01. Splitting and Merging: Starting Again from L1
Since Vitalik Buterin published the "Rollup-Centric Roadmap" in 2020, Rollups have become the core strategy for Ethereum's scalability, giving rise to a series of L2 projects like Arbitrum and Optimism, seemingly becoming "the new continent of Ethereum."
However, the problem with Rollups lies here, as mentioned in the article "Understanding ERC-7786: Is the Ethereum Ecosystem Making Great Strides into the 'Unified' Era?": there are currently hundreds of L2s in a broad sense, which not only leads to a fragmentation of transactions and value on L2 but also increases the burden on L1 as the layer for data availability and final settlement.

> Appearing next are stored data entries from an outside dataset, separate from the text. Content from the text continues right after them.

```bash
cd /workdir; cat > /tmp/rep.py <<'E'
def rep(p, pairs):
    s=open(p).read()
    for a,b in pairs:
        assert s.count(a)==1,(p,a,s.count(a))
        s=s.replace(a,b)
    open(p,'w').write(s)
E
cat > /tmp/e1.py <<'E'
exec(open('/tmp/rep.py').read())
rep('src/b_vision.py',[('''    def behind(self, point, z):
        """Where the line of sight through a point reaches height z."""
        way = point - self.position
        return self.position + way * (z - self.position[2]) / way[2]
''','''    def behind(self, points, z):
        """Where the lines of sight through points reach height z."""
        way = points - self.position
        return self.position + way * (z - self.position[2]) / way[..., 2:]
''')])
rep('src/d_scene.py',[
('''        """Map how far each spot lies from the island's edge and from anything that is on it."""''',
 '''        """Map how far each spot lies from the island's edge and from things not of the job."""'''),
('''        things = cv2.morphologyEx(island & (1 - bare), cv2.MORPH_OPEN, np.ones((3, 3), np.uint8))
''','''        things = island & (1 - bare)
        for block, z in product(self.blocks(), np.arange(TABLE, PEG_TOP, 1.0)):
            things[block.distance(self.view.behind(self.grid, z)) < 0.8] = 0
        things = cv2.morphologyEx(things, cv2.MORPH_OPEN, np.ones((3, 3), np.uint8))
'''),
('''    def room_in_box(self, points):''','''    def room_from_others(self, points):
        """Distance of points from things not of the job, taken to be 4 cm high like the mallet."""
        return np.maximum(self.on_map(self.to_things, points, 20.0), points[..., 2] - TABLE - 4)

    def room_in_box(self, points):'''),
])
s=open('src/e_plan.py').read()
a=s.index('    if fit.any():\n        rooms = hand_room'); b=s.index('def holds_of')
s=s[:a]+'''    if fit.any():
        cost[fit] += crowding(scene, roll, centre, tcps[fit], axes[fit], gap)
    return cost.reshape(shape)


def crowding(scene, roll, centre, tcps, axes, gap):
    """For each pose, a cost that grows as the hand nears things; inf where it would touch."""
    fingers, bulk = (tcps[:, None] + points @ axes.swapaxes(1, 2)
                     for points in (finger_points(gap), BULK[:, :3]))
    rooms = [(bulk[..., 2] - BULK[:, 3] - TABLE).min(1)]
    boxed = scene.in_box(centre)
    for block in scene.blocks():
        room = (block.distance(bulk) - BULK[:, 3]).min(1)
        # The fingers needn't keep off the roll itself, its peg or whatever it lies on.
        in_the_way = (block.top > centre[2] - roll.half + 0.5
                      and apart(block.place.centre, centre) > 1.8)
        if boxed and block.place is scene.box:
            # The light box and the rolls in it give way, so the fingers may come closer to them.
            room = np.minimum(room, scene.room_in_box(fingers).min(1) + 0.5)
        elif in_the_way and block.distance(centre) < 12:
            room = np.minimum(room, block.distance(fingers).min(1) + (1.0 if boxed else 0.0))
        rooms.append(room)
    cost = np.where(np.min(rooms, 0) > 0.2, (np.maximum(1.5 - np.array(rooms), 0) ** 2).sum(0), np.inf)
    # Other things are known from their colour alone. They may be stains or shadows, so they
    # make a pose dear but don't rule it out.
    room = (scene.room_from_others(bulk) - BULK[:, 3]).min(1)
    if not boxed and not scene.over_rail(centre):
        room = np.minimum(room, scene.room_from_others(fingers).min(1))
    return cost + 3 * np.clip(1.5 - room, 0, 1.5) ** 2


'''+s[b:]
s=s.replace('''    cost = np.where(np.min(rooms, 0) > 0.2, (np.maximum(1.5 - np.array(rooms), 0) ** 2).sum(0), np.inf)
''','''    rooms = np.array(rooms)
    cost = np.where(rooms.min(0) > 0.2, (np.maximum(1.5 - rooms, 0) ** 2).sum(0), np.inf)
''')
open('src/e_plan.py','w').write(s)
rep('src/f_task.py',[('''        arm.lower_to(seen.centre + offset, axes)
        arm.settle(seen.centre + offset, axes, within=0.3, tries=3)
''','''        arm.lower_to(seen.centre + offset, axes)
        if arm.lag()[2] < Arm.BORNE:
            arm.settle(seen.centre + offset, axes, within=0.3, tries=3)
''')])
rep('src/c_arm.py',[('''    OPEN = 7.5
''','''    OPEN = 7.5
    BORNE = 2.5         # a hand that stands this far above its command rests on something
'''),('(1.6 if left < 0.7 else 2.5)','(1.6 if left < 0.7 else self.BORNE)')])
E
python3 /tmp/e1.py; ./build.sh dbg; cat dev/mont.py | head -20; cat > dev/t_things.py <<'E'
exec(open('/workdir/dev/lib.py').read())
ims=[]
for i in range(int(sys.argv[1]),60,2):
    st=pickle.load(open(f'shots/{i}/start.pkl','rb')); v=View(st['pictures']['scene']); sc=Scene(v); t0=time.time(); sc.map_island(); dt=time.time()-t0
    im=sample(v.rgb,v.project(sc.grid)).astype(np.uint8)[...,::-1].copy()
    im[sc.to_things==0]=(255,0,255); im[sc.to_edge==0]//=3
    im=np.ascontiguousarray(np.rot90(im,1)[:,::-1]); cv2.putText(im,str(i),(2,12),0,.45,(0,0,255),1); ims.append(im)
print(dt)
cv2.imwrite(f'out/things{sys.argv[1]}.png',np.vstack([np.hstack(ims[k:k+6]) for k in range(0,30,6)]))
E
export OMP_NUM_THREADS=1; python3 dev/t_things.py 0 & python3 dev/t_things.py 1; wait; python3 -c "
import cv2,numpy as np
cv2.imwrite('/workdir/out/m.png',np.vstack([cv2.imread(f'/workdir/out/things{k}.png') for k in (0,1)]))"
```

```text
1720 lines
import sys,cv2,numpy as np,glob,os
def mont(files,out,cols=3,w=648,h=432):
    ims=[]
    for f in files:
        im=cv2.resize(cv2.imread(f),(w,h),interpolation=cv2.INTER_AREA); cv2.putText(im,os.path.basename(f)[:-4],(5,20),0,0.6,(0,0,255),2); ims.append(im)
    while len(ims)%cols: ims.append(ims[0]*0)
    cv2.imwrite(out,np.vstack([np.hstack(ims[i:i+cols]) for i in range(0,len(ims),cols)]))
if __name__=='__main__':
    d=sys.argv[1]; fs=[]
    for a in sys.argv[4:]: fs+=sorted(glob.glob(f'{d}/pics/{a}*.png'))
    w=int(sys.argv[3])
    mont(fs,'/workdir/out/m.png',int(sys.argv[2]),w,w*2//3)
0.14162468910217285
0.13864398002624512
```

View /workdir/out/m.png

This inevitably places an increasing operational pressure on L1, for example, high gas transactions (such as blob submissions and zkProof verifications) significantly increase the computational and verification burden on L1 nodes, the state space continues to expand affecting node synchronization efficiency and on-chain storage costs, while the fluctuation in Ethereum block packaging times intensifies, posing security and censorship risks.
Source: L2Beat
Ultimately, the development trajectory of L2 over the past few years can be seen as a "history of building walls"—various Rollups have fenced off their own liquidity moats, striving to lock users and assets within their ecosystems. While these high walls have fostered local efficiency, they have also weakened the overall liquidity and unity of Ethereum as an integrated network.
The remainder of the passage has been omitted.